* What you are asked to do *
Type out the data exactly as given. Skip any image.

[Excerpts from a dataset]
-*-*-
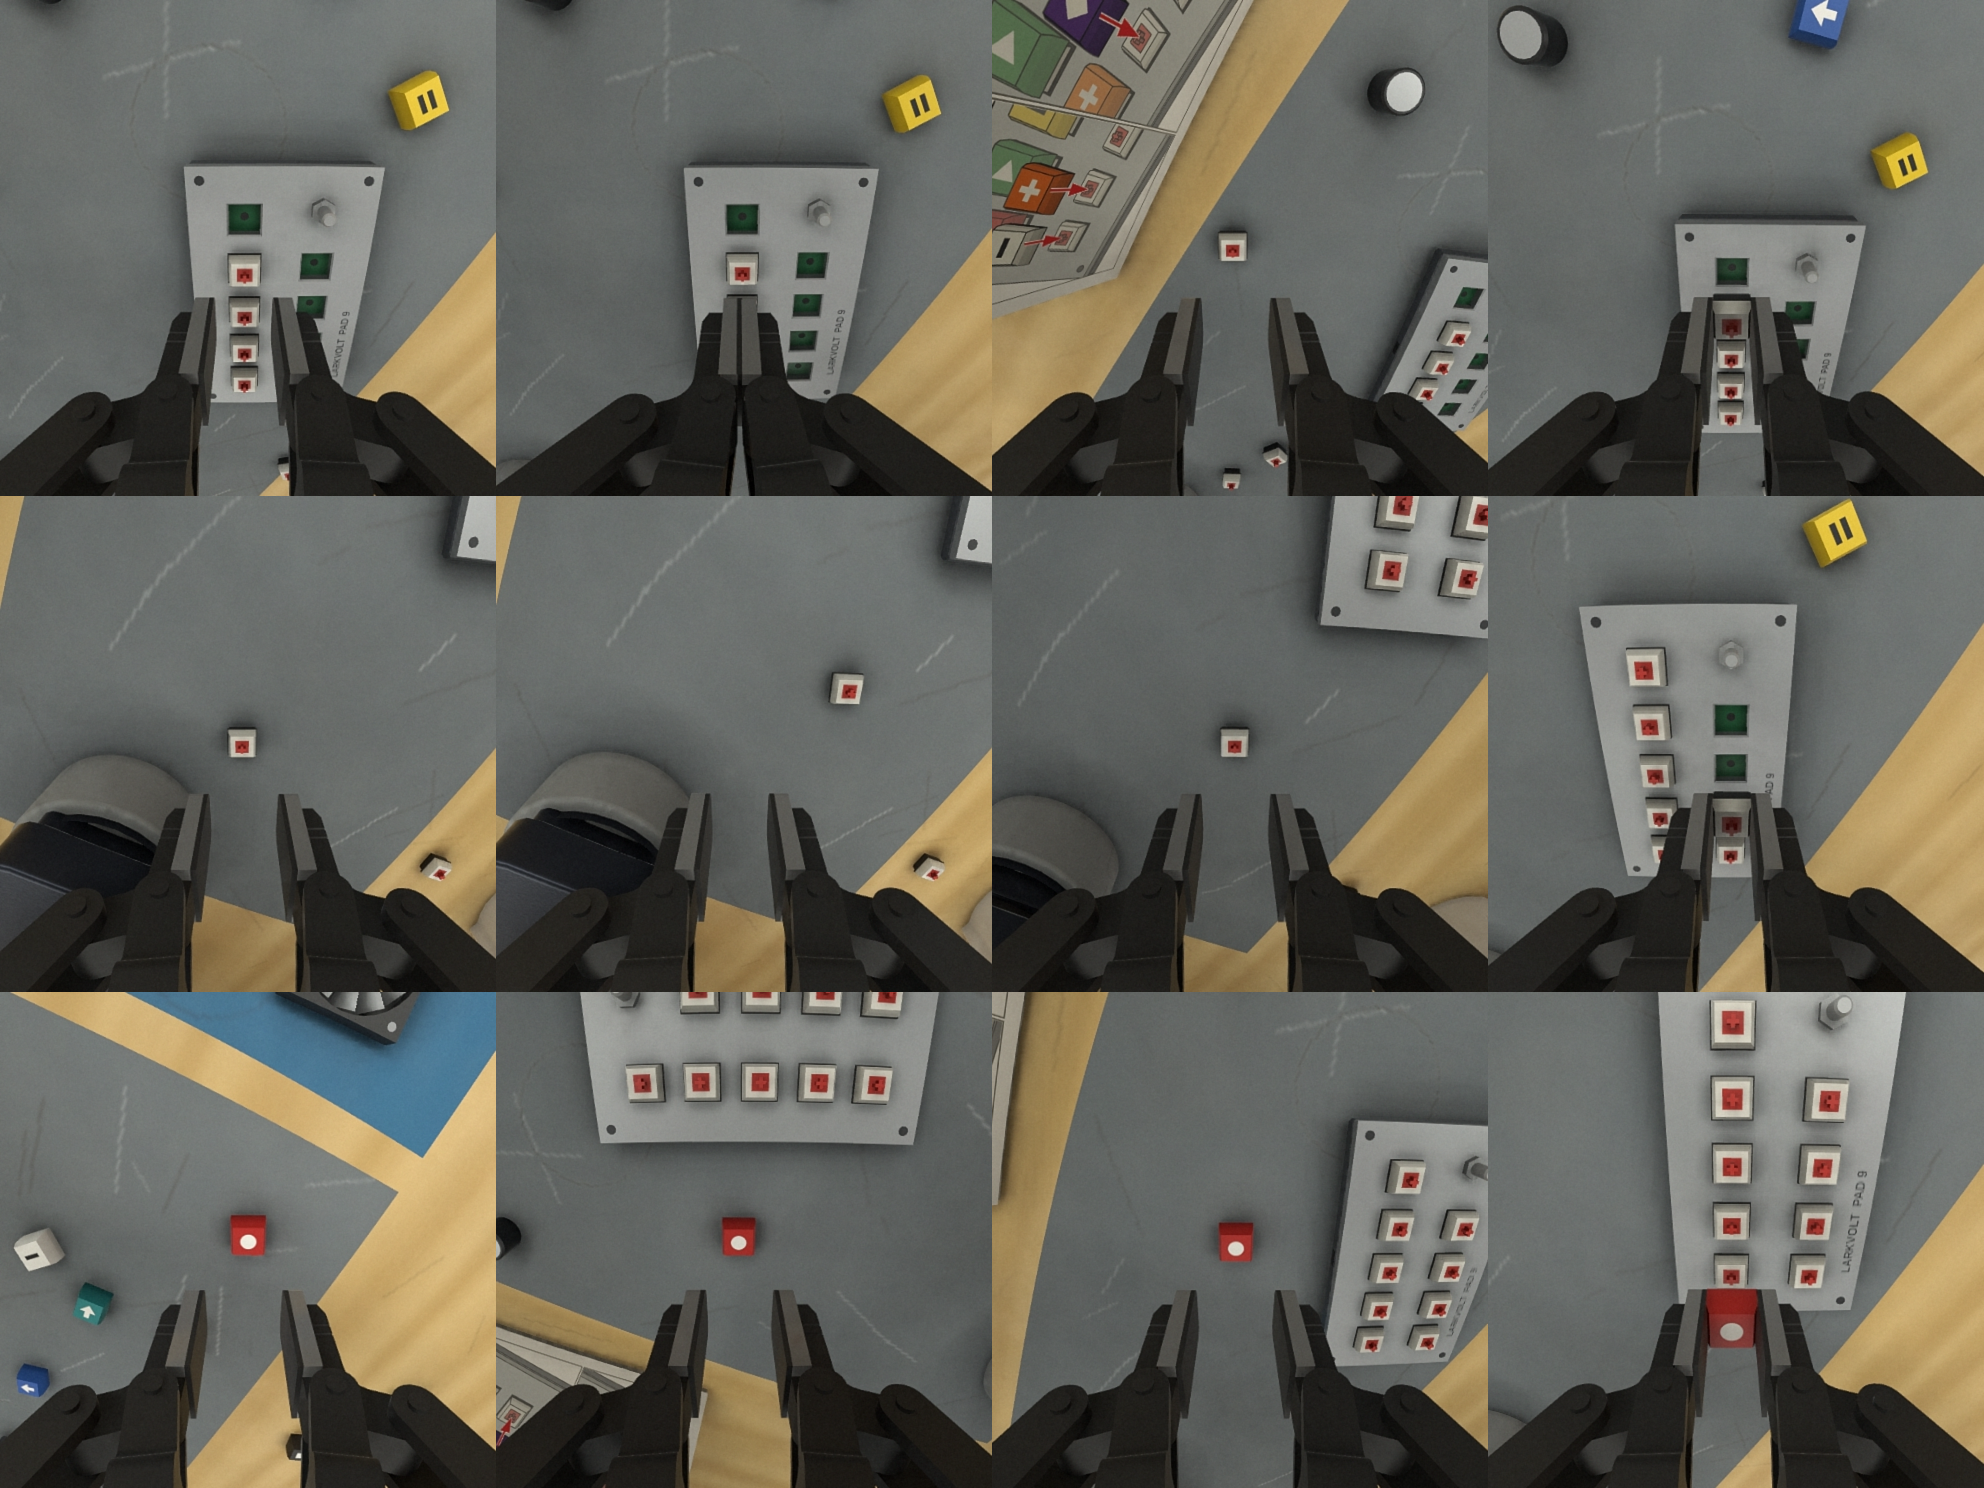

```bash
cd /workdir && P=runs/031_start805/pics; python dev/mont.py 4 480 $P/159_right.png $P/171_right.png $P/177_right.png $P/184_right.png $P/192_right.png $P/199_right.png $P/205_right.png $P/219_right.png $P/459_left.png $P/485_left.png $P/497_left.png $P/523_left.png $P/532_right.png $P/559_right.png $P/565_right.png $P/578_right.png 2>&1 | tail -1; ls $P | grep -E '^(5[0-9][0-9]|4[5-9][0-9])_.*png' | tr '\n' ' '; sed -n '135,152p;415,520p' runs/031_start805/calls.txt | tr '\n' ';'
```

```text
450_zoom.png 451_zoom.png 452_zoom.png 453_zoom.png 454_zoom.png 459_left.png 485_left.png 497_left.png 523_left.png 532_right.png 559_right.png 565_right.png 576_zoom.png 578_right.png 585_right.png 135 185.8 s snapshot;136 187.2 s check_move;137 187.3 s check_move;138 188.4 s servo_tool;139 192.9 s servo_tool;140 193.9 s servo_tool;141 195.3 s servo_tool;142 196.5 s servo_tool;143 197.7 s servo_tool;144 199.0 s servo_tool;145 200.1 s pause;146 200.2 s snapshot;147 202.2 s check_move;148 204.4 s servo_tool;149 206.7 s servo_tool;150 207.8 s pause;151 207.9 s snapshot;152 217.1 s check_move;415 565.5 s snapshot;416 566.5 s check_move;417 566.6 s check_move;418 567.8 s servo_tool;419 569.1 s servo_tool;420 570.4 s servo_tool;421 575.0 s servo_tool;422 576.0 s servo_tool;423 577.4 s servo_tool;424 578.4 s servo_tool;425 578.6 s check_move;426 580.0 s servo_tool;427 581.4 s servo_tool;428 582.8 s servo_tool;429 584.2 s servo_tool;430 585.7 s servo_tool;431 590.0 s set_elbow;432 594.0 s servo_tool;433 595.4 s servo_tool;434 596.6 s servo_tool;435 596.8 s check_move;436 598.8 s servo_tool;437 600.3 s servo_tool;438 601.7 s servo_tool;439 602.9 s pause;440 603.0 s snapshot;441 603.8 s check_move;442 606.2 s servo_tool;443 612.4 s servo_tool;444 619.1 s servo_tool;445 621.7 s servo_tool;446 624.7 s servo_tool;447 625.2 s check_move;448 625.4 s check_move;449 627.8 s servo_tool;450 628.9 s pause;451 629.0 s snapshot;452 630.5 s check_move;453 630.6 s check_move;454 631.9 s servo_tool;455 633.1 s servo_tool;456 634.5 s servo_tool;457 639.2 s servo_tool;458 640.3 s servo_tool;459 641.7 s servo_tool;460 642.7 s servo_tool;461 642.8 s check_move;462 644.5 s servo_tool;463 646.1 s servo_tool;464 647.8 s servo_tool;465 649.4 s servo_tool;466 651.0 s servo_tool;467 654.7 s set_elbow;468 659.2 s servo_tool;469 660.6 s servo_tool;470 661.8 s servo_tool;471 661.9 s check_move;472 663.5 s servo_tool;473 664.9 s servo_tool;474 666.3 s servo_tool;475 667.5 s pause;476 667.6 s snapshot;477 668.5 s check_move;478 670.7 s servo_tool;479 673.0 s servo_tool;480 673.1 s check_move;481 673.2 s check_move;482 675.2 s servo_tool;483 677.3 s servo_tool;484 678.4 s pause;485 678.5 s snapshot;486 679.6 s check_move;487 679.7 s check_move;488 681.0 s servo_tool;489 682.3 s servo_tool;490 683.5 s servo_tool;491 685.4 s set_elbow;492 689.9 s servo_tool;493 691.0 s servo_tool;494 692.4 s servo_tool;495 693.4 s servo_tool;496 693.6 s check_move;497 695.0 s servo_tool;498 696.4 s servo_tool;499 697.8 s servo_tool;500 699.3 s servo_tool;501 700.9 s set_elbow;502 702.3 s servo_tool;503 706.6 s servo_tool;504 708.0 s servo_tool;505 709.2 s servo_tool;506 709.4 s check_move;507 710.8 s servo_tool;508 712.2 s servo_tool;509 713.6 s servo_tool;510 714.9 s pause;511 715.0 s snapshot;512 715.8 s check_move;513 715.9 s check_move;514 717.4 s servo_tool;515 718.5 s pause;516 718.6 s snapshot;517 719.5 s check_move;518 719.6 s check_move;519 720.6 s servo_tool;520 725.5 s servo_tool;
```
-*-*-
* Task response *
```bash
cd /workdir && P=runs/031_start805/pics; python dev/mont.py 4 480 $P/159_right.png $P/171_right.png $P/177_right.png $P/184_right.png $P/192_right.png $P/199_right.png $P/205_right.png $P/219_right.png $P/459_left.png $P/485_left.png $P/497_left.png $P/523_left.png $P/532_right.png $P/559_right.png $P/565_right.png $P/578_right.png 2>&1 | tail -1; ls $P | grep -E '^(5[0-9][0-9]|4[5-9][0-9])_.*png' | tr '\n' ' '; sed -n '135,152p;415,520p' runs/031_start805/calls.txt | tr '\n' ';'
```

```text
450_zoom.png 451_zoom.png 452_zoom.png 453_zoom.png 454_zoom.png 459_left.png 485_left.png 497_left.png 523_left.png 532_right.png 559_right.png 565_right.png 576_zoom.png 578_right.png 585_right.png 135 185.8 s snapshot;136 187.2 s check_move;137 187.3 s check_move;138 188.4 s servo_tool;139 192.9 s servo_tool;140 193.9 s servo_tool;141 195.3 s servo_tool;142 196.5 s servo_tool;143 197.7 s servo_tool;144 199.0 s servo_tool;145 200.1 s pause;146 200.2 s snapshot;147 202.2 s check_move;148 204.4 s servo_tool;149 206.7 s servo_tool;150 207.8 s pause;151 207.9 s snapshot;152 217.1 s check_move;415 565.5 s snapshot;416 566.5 s check_move;417 566.6 s check_move;418 567.8 s servo_tool;419 569.1 s servo_tool;420 570.4 s servo_tool;421 575.0 s servo_tool;422 576.0 s servo_tool;423 577.4 s servo_tool;424 578.4 s servo_tool;425 578.6 s check_move;426 580.0 s servo_tool;427 581.4 s servo_tool;428 582.8 s servo_tool;429 584.2 s servo_tool;430 585.7 s servo_tool;431 590.0 s set_elbow;432 594.0 s servo_tool;433 595.4 s servo_tool;434 596.6 s servo_tool;435 596.8 s check_move;436 598.8 s servo_tool;437 600.3 s servo_tool;438 601.7 s servo_tool;439 602.9 s pause;440 603.0 s snapshot;441 603.8 s check_move;442 606.2 s servo_tool;443 612.4 s servo_tool;444 619.1 s servo_tool;445 621.7 s servo_tool;446 624.7 s servo_tool;447 625.2 s check_move;448 625.4 s check_move;449 627.8 s servo_tool;450 628.9 s pause;451 629.0 s snapshot;452 630.5 s check_move;453 630.6 s check_move;454 631.9 s servo_tool;455 633.1 s servo_tool;456 634.5 s servo_tool;457 639.2 s servo_tool;458 640.3 s servo_tool;459 641.7 s servo_tool;460 642.7 s servo_tool;461 642.8 s check_move;462 644.5 s servo_tool;463 646.1 s servo_tool;464 647.8 s servo_tool;465 649.4 s servo_tool;466 651.0 s servo_tool;467 654.7 s set_elbow;468 659.2 s servo_tool;469 660.6 s servo_tool;470 661.8 s servo_tool;471 661.9 s check_move;472 663.5 s servo_tool;473 664.9 s servo_tool;474 666.3 s servo_tool;475 667.5 s pause;476 667.6 s snapshot;477 668.5 s check_move;478 670.7 s servo_tool;479 673.0 s servo_tool;480 673.1 s check_move;481 673.2 s check_move;482 675.2 s servo_tool;483 677.3 s servo_tool;484 678.4 s pause;485 678.5 s snapshot;486 679.6 s check_move;487 679.7 s check_move;488 681.0 s servo_tool;489 682.3 s servo_tool;490 683.5 s servo_tool;491 685.4 s set_elbow;492 689.9 s servo_tool;493 691.0 s servo_tool;494 692.4 s servo_tool;495 693.4 s servo_tool;496 693.6 s check_move;497 695.0 s servo_tool;498 696.4 s servo_tool;499 697.8 s servo_tool;500 699.3 s servo_tool;501 700.9 s set_elbow;502 702.3 s servo_tool;503 706.6 s servo_tool;504 708.0 s servo_tool;505 709.2 s servo_tool;506 709.4 s check_move;507 710.8 s servo_tool;508 712.2 s servo_tool;509 713.6 s servo_tool;510 714.9 s pause;511 715.0 s snapshot;512 715.8 s check_move;513 715.9 s check_move;514 717.4 s servo_tool;515 718.5 s pause;516 718.6 s snapshot;517 719.5 s check_move;518 719.6 s check_move;519 720.6 s servo_tool;520 725.5 s servo_tool;
```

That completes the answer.